Author: mlansing

Unit Valuation – Fundamental Valuation Principles, Not Administrative Rules, Prevail

In Enbridge Energy, Limited Partnership v. Commissioner of Revenue,[i] The Minnesota Tax Court recently rejected the Minnesota Commissioner of Revenue’s (“State”) attempt to artificially increase an interstate pipeline’s value to exceed market value, here, applying unit valuation.
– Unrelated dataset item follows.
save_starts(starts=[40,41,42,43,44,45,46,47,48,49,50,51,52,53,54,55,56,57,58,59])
It rejected the State’s numerous inconsistent positions and its attempt to assert its own administrative rule as a limitation on the Court’s ability to determine fair market value.[ii] The Tax Court started with two fundamental principles: (1) it was required to determine the fair market value of the pipeline, and to do so, (2) it had to consider the three traditional approaches to value: sales comparison, cost, and income.[iii]  Like most states, Minnesota requires all property “be valued at its market value.”[iv] The Court agreed with the Taxpayer that the sales comparison approach was not applicable, noting the “very limited amount of actual sales data to be used as an evidence of value.”[v] The Court rejected the State’s stock-and-debt approach,[vi] finding the Taxpayer’s partnership interests were not publicly traded, and thereby, the State’s reliance on the partnership interests of the parent partnership, as a proxy, was baseless. The partnership interests of the parent reflected about a dozen other entities.[vii] For the cost approach, after deriving the current cost of constructing the existing improvements on the property, the appraiser then computes and deducts depreciation for each of the following three forms: (1) physical...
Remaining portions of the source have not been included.